Activists and academics who have tracked gender identity laws and customs worldwide said that no other country has gone so far to embrace gender self-determination.

In the United States and Europe, transgender people must submit to physical and mental health exams and get past a series of other hurdles before getting sex-change treatments.

Argentina's law also is the first to give citizens the right to change their legal gender without first changing their bodies, said co-director of New York's Global Action for Trans Equality Justus Eisfeld .

"The fact that there are no medical requirements at all - no surgery, no hormone treatment and no diagnosis - is a real game changer and completely unique in the world," said Mr Eisfeld, who researched the laws of 47 countries for the Council of Europe's human rights commission.

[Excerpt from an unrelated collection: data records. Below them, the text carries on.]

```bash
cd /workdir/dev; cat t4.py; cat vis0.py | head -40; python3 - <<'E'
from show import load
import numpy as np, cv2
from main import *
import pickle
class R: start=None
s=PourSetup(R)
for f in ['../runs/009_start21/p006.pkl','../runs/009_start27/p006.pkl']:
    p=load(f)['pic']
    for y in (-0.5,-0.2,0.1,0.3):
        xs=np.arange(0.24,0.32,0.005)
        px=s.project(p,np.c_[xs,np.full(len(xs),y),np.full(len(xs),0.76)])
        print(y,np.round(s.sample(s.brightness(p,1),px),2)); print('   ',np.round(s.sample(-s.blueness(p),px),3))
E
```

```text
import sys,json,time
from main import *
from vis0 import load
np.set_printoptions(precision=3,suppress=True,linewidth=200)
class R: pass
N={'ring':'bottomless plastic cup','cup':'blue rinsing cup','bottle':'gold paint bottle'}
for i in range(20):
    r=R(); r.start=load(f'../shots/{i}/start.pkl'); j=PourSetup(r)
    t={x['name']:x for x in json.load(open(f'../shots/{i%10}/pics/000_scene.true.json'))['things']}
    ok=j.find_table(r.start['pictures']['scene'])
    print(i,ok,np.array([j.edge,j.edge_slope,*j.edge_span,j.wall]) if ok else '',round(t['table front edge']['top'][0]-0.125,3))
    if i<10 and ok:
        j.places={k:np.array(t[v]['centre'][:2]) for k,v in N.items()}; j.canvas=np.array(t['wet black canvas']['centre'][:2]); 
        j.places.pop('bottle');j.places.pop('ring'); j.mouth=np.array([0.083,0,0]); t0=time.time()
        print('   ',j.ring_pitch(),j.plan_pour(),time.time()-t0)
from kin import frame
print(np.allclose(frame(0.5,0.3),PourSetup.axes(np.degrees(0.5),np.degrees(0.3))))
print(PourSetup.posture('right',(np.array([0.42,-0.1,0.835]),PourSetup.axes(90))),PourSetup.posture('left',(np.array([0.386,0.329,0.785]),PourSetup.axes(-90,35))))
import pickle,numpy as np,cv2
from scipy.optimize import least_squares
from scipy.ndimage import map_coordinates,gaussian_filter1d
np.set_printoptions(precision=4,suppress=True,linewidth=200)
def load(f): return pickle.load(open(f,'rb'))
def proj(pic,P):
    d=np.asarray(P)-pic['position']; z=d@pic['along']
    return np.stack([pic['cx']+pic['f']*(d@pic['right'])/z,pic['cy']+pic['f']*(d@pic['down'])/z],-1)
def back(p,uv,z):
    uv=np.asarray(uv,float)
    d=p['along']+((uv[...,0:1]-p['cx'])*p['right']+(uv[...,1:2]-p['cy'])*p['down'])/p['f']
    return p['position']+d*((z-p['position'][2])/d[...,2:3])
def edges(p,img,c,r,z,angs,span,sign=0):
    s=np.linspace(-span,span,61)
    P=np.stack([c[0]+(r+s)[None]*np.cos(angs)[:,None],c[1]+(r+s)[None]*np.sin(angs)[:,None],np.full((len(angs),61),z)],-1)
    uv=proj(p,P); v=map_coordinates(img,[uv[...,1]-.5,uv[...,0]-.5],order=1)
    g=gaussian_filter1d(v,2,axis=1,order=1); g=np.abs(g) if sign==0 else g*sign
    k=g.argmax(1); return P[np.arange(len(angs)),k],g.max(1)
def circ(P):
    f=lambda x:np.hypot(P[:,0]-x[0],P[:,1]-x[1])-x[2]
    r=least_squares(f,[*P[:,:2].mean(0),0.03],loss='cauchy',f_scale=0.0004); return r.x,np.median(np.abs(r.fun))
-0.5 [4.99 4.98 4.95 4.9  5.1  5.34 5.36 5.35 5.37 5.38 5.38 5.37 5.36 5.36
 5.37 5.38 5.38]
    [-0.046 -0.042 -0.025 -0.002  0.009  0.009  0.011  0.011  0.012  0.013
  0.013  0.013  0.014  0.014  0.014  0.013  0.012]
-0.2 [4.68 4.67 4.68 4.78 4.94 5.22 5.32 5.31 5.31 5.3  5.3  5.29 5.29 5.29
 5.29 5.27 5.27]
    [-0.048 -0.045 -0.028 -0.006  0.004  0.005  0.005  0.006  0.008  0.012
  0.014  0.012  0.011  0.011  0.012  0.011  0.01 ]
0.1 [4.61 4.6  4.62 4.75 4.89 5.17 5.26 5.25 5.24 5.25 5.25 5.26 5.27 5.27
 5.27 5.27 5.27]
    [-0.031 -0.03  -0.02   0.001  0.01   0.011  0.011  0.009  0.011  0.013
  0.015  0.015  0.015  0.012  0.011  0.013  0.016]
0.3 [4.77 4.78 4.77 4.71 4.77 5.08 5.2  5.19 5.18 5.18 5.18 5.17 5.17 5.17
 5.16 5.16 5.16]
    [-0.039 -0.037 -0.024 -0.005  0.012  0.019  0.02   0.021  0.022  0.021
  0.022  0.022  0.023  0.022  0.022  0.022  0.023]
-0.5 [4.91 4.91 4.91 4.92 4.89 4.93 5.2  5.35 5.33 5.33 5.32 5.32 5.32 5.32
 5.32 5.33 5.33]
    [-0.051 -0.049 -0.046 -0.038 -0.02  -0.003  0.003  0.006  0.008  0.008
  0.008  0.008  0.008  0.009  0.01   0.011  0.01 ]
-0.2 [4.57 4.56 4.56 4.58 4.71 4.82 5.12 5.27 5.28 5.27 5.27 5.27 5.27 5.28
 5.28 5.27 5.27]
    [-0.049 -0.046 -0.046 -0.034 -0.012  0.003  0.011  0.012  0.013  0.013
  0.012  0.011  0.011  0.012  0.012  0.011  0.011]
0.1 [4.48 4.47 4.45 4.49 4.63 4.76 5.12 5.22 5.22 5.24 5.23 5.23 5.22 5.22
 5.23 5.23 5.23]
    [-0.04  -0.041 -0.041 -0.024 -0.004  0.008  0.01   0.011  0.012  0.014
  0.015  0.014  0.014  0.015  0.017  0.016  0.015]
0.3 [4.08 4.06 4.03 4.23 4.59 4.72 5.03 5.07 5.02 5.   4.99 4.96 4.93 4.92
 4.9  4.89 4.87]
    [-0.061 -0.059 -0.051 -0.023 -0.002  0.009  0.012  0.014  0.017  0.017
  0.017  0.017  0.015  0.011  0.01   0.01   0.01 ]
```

Marcela Romero, who was born a man but got a sex-change operation 25 years ago, spent 10 years arguing in Argentina's courts before a judge ordered the civil registry to give her a new identity card listing her gender as female.

"It's something humiliating - many of us have had to endure psychiatric and physical tests," she said. "With this law we'll no longer have to go through this."

Most Argentinians identify as Catholic, and the church opposes the law.

Director of the church-sponsored Centre for Bioethics, Personhood and Family Nicolas Lafferriere said: "Argentinian MPs are introducing profound changes in society that don't respond to any social demand and without taking into account the real consequences.

"We have found ourselves faced with the most permissive law in the world in this area."